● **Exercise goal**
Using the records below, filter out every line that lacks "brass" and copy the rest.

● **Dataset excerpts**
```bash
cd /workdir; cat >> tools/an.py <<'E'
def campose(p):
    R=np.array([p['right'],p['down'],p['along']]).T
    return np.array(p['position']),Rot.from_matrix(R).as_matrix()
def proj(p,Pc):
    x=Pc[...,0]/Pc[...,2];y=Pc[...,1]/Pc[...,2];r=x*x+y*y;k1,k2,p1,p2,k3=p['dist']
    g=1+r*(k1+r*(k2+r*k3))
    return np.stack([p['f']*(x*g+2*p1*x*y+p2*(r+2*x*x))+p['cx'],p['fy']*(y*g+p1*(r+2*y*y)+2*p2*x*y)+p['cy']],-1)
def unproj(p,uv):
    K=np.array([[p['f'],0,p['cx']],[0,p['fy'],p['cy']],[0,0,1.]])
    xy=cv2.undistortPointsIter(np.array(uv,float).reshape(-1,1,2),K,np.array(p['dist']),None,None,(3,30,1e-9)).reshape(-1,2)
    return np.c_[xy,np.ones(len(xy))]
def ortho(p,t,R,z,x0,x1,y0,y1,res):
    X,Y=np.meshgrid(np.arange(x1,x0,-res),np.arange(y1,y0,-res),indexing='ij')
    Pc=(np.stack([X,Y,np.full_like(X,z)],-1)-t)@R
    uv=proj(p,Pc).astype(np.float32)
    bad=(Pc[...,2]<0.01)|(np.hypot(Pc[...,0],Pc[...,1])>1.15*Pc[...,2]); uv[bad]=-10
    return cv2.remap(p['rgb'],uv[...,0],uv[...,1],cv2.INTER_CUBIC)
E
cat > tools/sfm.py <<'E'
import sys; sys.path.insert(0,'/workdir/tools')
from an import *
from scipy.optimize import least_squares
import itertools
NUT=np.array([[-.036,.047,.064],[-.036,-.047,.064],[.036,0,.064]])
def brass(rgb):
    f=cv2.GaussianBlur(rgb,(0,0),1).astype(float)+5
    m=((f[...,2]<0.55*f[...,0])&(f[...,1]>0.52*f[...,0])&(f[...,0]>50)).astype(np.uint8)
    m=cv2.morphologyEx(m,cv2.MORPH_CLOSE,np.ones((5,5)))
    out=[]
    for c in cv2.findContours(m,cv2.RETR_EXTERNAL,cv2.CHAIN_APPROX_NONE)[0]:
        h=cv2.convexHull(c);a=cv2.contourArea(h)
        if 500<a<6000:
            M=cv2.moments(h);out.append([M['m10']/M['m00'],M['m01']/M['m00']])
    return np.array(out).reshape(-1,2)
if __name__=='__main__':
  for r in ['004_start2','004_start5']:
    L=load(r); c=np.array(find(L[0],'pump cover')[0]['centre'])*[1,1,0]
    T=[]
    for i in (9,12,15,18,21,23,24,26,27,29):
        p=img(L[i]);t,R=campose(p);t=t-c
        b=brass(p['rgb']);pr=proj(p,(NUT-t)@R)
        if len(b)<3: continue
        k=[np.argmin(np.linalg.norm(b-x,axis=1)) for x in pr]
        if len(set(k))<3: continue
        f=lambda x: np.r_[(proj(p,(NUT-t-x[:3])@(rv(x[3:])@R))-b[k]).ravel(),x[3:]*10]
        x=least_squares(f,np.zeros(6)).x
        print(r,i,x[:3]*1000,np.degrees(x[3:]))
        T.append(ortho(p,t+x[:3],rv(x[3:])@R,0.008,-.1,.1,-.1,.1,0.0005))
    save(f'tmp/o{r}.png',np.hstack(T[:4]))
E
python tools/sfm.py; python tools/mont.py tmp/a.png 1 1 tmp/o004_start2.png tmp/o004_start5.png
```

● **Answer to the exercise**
def brass(rgb):
        b=brass(p['rgb']);pr=proj(p,(NUT-t)@R)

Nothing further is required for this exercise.